First principles computer simulations of Li$_{10}$GeP$_2$S$_{12}$ and related lithium superionic conductors

A recent paper by Kamaya {\em{et al.}}\footnote{ N. Kamaya {\em{et al.}}, {\em{Nature Materials}} {\bf{10}}, 682 (2011).} reported a new crystalline superionic conductor having a compact tetrahedral structure and a stoichiometry of Li$_{10}$GeP$_2$S$_{12}$. The room temperature conductivity was reported to be 0.01 S/cm, comparable to liquid electrolyte conductivies and five times higher the compositionally related thio-LISICON material Li$_{3.25}$Ge$_{0.25}$P$_{0.75}$S$_4$ developed earlier.\footnote{R. Kanno {\em{et al.}}, {\em{J. Electrochem.

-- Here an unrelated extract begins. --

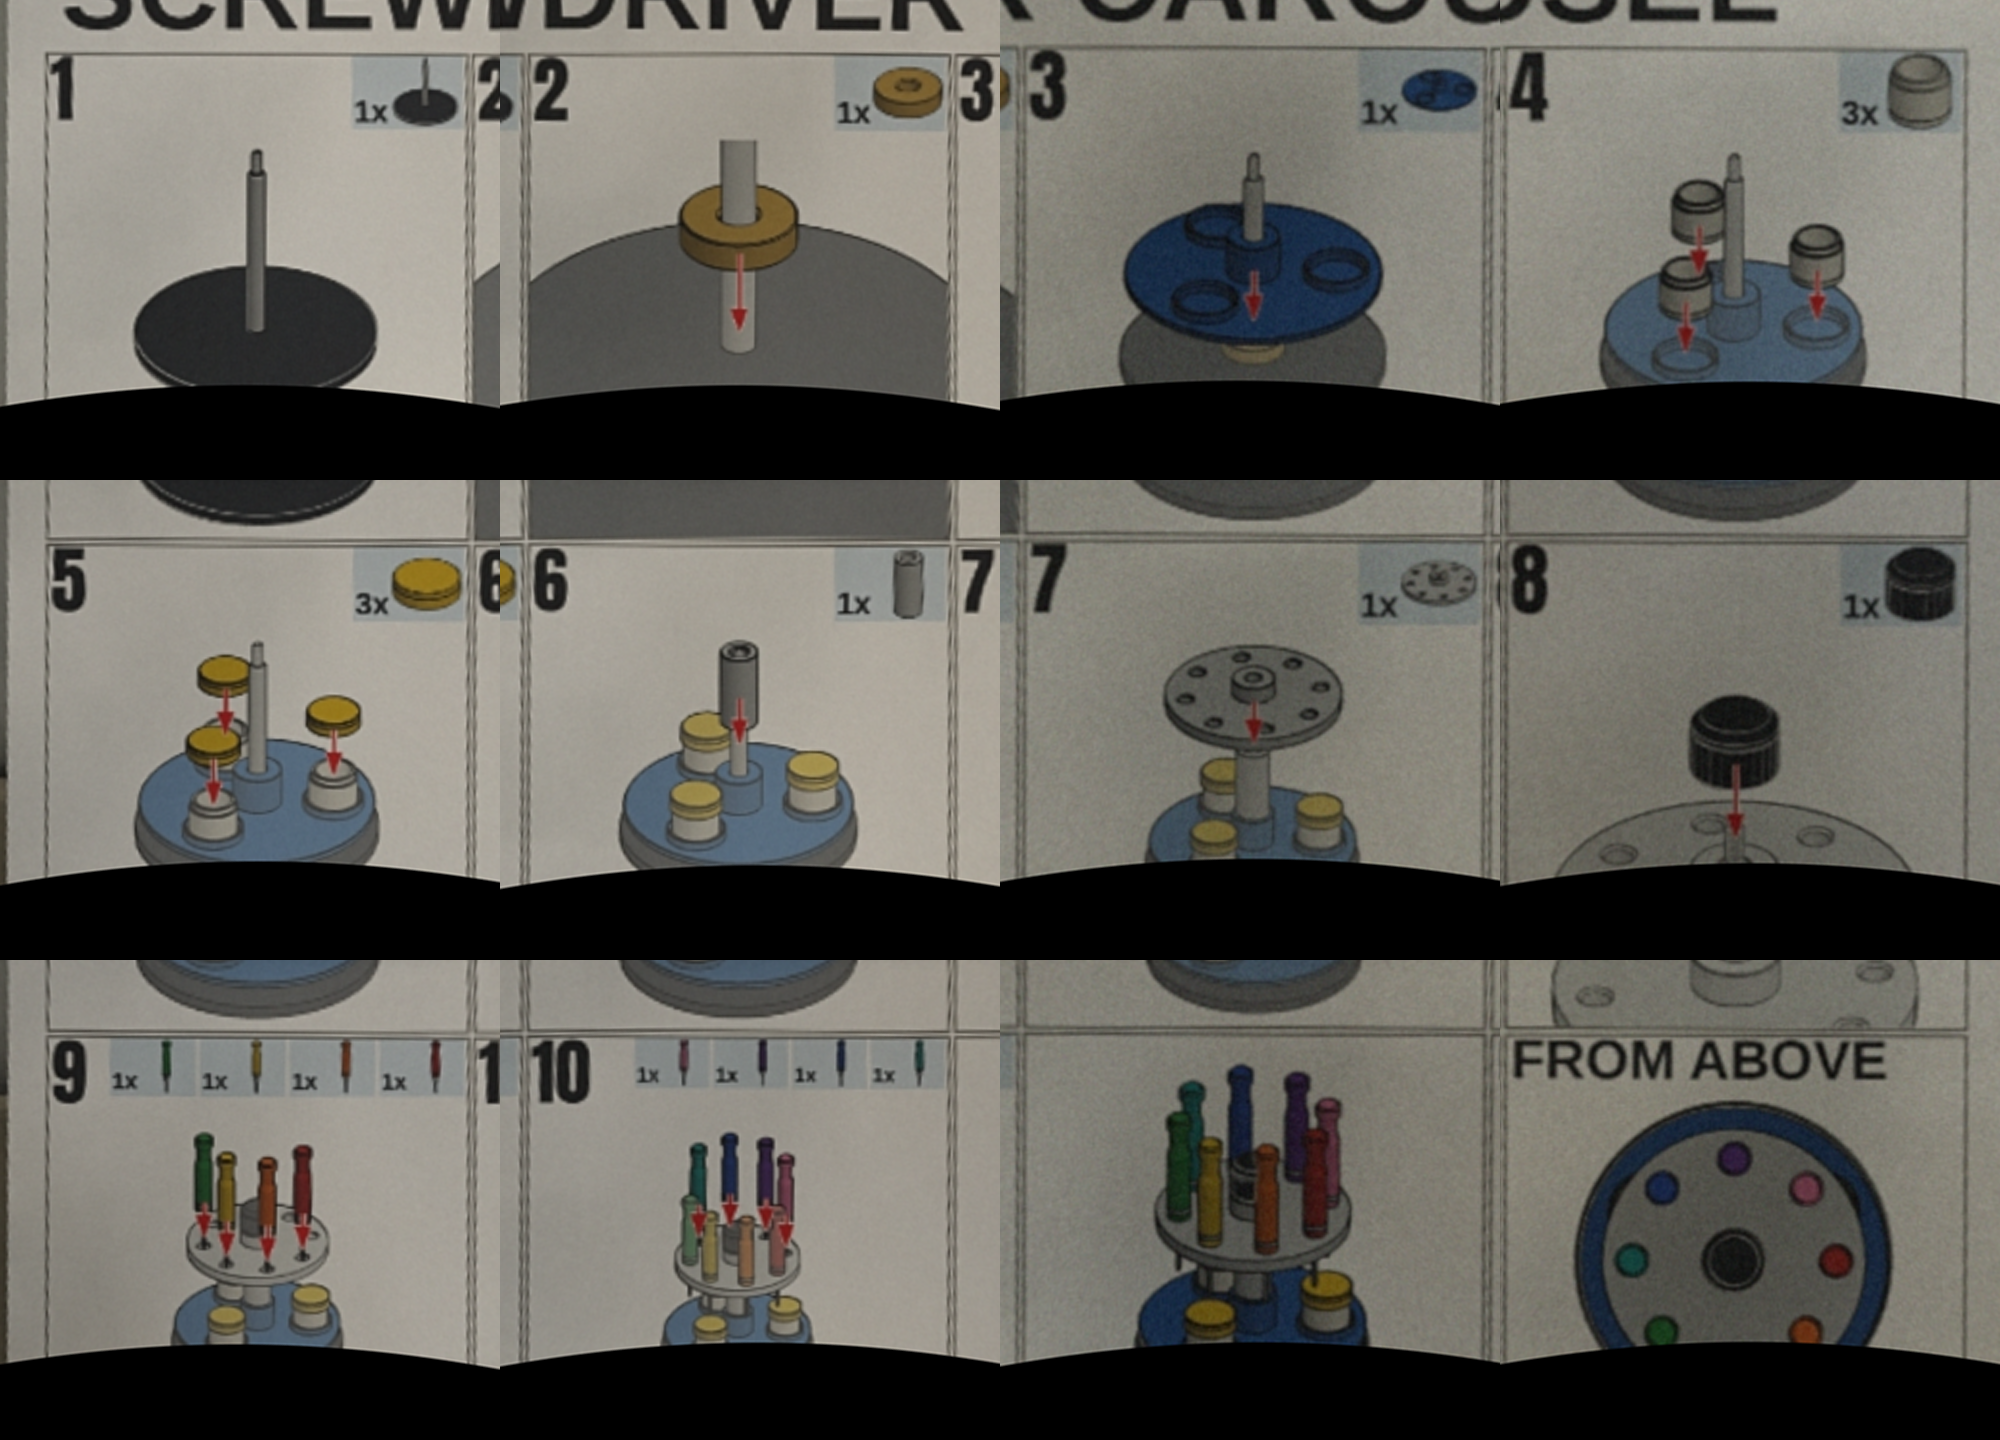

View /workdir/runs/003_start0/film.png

Soc.}} {\bf{148}}, A742 (2001).} This talk will present a progress report on our work to perform first principles computer simulations for these materials focussing on the structural, stability, and Li ion mobility properties of idealized crystalline models. From the perspective of our previous studies of Li ion conductivity in lithium thiophosphate electrolytes,\footnote{ N. A. W. Holzwarth {\em{et al.}}, {\em{J. Power Sources}} {\bf{196}}, 6870 (2011).} the effects of introducing Ge can be assessed.